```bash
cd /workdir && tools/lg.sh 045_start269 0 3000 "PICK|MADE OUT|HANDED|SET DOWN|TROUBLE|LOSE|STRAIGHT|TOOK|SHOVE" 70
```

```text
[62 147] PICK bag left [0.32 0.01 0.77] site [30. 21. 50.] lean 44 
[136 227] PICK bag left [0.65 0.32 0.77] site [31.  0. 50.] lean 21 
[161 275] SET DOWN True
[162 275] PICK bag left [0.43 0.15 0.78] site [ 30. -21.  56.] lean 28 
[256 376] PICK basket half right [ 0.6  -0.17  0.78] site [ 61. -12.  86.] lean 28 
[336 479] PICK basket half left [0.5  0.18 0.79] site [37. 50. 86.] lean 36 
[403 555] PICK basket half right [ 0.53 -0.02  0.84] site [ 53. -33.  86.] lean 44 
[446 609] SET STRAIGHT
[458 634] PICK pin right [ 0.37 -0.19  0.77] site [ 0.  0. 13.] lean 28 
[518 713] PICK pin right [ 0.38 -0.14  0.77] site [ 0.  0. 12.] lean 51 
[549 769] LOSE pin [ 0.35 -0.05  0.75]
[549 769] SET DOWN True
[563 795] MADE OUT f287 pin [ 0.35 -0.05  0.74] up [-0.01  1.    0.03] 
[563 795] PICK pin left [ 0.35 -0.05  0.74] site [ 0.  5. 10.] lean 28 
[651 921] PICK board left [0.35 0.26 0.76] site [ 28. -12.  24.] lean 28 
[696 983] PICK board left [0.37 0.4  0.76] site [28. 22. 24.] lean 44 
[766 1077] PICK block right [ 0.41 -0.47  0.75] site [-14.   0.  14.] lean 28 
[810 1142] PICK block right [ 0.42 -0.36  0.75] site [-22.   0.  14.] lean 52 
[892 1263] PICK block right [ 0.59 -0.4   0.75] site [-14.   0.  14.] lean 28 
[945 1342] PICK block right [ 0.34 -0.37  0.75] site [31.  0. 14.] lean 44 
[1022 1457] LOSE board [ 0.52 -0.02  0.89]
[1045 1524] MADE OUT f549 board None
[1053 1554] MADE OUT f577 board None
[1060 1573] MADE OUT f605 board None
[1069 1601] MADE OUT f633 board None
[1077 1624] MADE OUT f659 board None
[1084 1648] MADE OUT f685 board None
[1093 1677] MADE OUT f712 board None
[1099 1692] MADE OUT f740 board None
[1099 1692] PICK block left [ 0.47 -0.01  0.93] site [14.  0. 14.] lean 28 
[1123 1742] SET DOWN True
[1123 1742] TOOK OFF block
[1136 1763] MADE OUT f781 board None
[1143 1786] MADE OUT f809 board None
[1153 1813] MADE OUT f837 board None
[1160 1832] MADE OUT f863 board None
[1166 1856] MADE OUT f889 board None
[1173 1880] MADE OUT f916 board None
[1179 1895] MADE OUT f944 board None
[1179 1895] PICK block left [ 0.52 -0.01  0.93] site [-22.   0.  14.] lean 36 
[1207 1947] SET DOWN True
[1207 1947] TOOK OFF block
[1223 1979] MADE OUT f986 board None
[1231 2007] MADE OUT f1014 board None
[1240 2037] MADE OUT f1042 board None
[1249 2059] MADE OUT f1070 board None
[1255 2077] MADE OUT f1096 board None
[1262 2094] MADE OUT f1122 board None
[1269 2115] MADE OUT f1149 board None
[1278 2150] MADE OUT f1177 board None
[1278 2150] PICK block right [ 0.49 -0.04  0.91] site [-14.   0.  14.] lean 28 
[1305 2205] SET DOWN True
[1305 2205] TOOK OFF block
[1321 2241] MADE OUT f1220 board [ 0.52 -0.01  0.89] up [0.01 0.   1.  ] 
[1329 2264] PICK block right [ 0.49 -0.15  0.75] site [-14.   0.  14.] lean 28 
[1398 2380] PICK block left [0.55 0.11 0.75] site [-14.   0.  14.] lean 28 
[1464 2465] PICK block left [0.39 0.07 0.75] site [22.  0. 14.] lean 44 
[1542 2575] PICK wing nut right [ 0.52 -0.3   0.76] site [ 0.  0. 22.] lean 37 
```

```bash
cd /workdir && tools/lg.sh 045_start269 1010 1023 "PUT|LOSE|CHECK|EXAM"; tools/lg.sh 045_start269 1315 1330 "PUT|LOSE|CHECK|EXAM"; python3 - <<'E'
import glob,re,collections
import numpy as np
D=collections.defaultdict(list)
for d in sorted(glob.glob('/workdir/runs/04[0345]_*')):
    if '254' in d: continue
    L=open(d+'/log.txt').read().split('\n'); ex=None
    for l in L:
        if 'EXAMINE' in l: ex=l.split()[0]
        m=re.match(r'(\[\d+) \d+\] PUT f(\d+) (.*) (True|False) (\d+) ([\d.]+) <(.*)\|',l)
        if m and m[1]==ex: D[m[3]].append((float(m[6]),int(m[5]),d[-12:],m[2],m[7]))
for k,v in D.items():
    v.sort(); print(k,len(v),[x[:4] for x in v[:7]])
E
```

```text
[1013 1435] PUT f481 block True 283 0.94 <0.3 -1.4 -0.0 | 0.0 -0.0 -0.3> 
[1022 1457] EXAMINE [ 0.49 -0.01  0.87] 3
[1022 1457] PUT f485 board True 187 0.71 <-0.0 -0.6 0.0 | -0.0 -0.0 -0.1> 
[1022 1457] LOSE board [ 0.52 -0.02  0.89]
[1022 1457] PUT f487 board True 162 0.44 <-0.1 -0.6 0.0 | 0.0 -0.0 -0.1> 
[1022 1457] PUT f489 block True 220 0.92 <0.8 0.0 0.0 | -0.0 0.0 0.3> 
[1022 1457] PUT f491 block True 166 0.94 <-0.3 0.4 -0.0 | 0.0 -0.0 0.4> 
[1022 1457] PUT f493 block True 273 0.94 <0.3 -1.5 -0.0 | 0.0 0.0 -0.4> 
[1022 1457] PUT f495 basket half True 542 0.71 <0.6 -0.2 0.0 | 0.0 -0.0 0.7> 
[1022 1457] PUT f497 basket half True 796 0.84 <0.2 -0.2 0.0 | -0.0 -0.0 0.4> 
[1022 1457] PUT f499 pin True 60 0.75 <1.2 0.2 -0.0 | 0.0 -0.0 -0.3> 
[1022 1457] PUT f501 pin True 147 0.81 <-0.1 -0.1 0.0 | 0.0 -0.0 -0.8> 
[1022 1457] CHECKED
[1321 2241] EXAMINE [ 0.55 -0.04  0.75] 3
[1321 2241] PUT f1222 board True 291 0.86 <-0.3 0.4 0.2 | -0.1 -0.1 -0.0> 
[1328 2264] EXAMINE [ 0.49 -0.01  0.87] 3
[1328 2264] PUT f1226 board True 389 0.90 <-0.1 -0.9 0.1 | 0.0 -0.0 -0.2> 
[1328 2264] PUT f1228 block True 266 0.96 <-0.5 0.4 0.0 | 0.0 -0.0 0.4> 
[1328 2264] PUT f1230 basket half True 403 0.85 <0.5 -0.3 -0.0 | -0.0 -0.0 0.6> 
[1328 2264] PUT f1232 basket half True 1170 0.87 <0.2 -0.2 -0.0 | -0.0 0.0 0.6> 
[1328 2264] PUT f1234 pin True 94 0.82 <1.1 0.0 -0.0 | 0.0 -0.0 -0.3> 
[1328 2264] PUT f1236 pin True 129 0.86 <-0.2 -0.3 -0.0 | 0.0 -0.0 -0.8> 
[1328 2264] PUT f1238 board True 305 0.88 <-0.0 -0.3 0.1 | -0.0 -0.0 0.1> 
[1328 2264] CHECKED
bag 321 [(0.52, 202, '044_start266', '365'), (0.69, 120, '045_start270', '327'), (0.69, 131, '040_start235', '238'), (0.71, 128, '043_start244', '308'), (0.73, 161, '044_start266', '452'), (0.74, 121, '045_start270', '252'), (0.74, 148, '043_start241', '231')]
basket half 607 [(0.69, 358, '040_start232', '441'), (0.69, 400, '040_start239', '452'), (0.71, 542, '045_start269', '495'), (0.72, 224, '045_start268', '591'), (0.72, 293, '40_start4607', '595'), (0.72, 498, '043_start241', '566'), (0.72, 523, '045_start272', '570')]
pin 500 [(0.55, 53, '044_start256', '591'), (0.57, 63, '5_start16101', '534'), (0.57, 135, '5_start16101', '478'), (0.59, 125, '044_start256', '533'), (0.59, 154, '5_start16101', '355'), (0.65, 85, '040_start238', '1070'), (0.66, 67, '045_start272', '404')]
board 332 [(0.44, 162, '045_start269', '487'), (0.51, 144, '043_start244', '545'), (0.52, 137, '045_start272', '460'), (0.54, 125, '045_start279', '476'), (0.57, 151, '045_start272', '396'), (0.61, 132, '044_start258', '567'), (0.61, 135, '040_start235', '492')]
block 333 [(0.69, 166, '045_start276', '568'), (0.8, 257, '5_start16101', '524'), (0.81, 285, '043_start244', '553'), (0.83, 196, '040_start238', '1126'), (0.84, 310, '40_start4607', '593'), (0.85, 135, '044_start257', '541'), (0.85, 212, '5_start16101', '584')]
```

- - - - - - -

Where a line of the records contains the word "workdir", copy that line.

cd /workdir && tools/lg.sh 045_start269 0 3000 "PICK|MADE OUT|HANDED|SET DOWN|TROUBLE|LOSE|STRAIGHT|TOOK|SHOVE" 70
cd /workdir && tools/lg.sh 045_start269 1010 1023 "PUT|LOSE|CHECK|EXAM"; tools/lg.sh 045_start269 1315 1330 "PUT|LOSE|CHECK|EXAM"; python3 - <<'E'
for d in sorted(glob.glob('/workdir/runs/04[0345]_*')):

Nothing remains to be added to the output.